Cait jumped to attention, as if she'd been shot in some scene from an old Western movie. Then we both ran for the door, peering outside. I felt sick. This was it. There had to be something out there. The nukekubi was hunting.
But the corridor was empty and quiet once again.
"Was th
at her?" Cait hissed.
"Dunno. Maybe." I'd never heard one before. What did a nukekubi's hunting call sound like? Had we really thought this through before we came here all alone in the middle of the night to hunt a flying demon head?
The wail echoed again, this time a piercing scream that seemed to move up and down the corridor like a wave.
I grabbed Cait's arm and hung on. "It's a ghost. There's nothing out there to make that noise. It's got to be a ghost."
I'd heard Baba talk of ghosts. Yurei, 'faint spirits' in English, usually someone who'd died horribly, who couldn't make it to the afterlife.
A shot of cold passed through me. There had to be a ghost walking with us. An angry ghost by the sound of it. I wanted to run but the cold had frozen me to the spot. My nose began to tingle and burn and I could feel my blood cooling, sending icy messages to my heart.
The screaming came once again, but it changed mid-way, becoming a cracking sound instead, metallic and ringing like a bell. Suddenly it didn't sound like any ghost I'd ever heard of. But it still didn't sound friendly. And if it wasn't a ghost, what was it?
More loud gonging sounds echoed along the corridor, seeming to come from the walls themselves. It was as if we were trapped inside a massive temple bell on New Year's Eve. The sounds kept getting louder until something seemed to break. A crash like thunderclaps exploded all around us, up and down the corridor and, horror of horrors, even from the classroom behind us.
I swung round to see what was coming up behind us, but could see nothing that could have caused the noise.

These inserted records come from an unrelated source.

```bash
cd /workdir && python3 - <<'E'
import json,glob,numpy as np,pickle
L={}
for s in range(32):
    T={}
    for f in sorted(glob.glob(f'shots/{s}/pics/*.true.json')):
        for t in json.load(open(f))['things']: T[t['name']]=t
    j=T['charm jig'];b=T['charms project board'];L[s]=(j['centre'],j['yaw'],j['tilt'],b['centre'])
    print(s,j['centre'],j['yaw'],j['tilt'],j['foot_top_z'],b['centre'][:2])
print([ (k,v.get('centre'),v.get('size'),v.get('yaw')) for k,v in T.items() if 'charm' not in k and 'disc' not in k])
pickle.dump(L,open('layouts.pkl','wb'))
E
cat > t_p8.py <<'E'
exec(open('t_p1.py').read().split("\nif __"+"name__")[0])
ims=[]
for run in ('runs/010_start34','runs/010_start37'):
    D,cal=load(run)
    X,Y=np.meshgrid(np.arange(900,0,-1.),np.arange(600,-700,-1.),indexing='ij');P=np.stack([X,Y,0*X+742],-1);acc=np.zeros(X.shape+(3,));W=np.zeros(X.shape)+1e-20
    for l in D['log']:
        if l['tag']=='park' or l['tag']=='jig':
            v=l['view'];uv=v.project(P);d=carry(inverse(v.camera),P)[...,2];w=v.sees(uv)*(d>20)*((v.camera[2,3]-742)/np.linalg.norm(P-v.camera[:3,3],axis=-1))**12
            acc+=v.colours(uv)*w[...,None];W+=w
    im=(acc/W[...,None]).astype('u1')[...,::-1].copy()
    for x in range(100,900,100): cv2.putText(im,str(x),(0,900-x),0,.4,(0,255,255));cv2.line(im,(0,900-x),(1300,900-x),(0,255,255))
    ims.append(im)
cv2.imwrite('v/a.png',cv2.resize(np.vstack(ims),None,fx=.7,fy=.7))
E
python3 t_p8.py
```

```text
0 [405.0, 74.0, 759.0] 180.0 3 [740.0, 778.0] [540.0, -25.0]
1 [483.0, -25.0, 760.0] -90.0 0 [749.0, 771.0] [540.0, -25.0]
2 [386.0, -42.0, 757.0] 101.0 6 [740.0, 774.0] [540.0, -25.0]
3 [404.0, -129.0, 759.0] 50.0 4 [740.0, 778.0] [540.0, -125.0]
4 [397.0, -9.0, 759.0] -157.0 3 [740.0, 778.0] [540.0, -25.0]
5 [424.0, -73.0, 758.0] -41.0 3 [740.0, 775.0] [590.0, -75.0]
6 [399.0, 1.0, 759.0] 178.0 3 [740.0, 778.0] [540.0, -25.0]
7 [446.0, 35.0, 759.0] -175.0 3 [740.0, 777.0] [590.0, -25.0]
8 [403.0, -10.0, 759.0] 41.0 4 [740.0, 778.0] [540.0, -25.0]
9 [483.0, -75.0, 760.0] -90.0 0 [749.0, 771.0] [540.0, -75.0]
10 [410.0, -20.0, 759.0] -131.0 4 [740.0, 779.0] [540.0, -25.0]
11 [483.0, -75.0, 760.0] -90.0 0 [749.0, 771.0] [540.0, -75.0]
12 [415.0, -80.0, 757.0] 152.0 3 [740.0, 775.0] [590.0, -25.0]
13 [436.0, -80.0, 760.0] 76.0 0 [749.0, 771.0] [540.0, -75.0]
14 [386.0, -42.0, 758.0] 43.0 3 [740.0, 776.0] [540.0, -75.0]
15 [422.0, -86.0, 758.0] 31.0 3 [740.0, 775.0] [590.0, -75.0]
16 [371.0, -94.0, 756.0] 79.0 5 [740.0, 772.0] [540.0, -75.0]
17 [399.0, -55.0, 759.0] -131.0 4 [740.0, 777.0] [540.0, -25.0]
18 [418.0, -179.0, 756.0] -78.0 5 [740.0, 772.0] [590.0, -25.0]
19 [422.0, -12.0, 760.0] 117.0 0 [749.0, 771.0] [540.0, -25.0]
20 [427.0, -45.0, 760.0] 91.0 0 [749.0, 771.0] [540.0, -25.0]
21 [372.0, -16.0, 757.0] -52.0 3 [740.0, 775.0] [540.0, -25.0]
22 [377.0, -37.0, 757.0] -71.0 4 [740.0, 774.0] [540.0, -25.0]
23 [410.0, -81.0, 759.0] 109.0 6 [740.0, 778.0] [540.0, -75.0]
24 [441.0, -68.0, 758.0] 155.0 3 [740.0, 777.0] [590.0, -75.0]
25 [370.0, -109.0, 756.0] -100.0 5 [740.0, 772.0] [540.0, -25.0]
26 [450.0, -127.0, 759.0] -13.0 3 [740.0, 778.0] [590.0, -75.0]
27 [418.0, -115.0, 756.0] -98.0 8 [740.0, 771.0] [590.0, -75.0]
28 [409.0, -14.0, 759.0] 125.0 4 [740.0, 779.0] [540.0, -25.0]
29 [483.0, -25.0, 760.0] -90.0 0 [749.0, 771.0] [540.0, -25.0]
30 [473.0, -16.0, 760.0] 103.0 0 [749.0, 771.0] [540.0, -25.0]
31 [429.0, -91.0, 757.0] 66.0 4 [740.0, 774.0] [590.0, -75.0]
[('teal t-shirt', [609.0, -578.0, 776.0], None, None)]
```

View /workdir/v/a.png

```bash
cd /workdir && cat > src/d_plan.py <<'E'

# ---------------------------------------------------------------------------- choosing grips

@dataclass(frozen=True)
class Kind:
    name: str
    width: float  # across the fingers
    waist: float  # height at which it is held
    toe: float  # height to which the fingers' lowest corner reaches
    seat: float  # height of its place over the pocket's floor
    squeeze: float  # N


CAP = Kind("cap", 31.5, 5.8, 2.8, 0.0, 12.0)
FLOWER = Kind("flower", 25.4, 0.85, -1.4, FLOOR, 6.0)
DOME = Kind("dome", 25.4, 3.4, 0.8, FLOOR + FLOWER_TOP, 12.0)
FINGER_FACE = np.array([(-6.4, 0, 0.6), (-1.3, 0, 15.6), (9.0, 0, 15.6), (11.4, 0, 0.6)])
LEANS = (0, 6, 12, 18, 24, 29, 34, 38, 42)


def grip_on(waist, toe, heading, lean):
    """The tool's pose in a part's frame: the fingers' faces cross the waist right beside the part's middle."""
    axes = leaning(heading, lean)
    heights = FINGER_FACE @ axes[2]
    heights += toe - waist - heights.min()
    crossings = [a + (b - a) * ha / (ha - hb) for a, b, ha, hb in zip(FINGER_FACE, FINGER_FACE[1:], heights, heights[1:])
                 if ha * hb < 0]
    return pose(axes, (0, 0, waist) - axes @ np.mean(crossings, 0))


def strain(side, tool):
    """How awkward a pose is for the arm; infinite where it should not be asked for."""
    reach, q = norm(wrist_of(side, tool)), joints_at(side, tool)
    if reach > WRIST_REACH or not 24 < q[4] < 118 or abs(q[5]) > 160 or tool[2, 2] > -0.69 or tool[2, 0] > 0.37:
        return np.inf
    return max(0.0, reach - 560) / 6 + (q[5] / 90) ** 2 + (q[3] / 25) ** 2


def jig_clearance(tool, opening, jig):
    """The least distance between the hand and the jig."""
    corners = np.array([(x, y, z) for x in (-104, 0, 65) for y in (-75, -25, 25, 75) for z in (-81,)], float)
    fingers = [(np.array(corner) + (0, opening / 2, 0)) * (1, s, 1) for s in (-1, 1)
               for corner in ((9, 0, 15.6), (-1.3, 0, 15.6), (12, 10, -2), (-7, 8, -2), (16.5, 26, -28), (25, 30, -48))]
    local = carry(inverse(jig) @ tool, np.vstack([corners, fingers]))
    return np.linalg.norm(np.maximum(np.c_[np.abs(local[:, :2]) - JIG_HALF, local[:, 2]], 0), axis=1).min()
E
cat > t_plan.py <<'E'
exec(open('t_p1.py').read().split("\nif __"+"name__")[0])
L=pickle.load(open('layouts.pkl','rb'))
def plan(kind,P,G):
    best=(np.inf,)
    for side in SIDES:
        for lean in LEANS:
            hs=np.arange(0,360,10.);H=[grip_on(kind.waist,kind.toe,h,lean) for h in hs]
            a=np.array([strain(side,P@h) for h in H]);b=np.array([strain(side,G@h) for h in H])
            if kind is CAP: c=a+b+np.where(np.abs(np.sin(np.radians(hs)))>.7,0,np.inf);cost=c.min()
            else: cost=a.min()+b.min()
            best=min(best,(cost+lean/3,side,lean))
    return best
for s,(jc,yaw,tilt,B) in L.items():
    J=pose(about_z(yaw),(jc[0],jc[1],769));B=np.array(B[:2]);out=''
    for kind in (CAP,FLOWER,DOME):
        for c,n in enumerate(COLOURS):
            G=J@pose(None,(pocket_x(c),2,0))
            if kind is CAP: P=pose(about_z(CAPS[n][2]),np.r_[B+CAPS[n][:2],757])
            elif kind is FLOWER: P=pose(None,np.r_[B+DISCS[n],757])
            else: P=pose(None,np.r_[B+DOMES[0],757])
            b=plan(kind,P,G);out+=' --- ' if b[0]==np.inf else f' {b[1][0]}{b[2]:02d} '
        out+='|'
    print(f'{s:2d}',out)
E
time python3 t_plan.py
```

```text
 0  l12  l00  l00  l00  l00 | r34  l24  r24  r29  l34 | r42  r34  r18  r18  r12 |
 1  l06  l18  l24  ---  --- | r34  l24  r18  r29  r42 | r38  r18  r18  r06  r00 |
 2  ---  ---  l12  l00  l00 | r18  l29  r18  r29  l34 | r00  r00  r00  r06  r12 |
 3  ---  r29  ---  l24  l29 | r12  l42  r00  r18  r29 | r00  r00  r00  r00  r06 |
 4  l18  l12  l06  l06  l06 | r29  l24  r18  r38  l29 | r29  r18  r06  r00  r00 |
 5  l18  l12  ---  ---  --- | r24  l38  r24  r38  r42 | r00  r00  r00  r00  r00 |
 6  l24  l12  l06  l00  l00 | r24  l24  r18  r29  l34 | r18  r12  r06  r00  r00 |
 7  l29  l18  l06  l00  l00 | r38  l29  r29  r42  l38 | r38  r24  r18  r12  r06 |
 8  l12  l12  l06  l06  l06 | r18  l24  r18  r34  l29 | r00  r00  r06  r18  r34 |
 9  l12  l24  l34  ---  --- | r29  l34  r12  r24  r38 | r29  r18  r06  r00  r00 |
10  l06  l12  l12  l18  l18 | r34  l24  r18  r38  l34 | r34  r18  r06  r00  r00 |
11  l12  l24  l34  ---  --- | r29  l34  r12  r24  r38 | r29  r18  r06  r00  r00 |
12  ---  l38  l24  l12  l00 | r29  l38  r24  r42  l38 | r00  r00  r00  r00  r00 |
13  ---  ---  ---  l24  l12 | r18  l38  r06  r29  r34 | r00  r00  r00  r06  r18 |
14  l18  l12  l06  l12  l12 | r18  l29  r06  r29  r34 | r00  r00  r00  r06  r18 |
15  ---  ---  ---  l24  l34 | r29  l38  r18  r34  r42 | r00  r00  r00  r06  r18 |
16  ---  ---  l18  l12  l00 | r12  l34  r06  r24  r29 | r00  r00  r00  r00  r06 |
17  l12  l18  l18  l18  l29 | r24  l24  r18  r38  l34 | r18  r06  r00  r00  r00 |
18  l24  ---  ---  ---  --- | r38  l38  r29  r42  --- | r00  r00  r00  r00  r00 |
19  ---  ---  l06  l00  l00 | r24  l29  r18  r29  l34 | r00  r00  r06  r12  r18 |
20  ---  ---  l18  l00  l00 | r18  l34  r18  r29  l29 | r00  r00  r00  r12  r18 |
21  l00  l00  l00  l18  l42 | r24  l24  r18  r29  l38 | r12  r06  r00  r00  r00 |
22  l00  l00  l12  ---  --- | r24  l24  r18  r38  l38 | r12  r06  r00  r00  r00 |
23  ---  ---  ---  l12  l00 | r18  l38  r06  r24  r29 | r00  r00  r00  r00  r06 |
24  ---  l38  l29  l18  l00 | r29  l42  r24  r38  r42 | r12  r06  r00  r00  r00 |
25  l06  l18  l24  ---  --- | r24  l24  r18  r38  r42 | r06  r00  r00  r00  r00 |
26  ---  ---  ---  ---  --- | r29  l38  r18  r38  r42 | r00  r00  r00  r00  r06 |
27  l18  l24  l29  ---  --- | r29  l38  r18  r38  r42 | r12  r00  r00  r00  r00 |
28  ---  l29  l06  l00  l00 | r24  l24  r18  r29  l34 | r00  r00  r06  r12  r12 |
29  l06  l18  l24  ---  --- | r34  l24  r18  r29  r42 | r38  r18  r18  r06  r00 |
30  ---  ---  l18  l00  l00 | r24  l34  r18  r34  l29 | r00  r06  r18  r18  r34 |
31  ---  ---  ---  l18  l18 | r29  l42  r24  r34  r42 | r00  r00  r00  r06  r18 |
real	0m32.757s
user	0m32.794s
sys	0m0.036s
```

"That's no ghost," Cait guessed. "I think it's gunshots. Someone's in here with a gun."
Just then the noises stopped. And, just as suddenly, the cold lifted. My blood started flowing again.
"The pipes," I guessed. "There's no ghost, and no gun. It's the pipes. They've frozen. They've burst with the cold."
"What?"
It felt like a better idea than gunshots and ghosts, but I still wasn't sure. "The cold," I said. "It can freeze water in the pipes. Like when you freeze a Coke can in the fridge. The water expands and the pipe explodes. There's water pipes all through the school."
"Exploding pipes?" Cait didn't sound convinced. She unzipped her jacket as her face flushed in the growing warmth.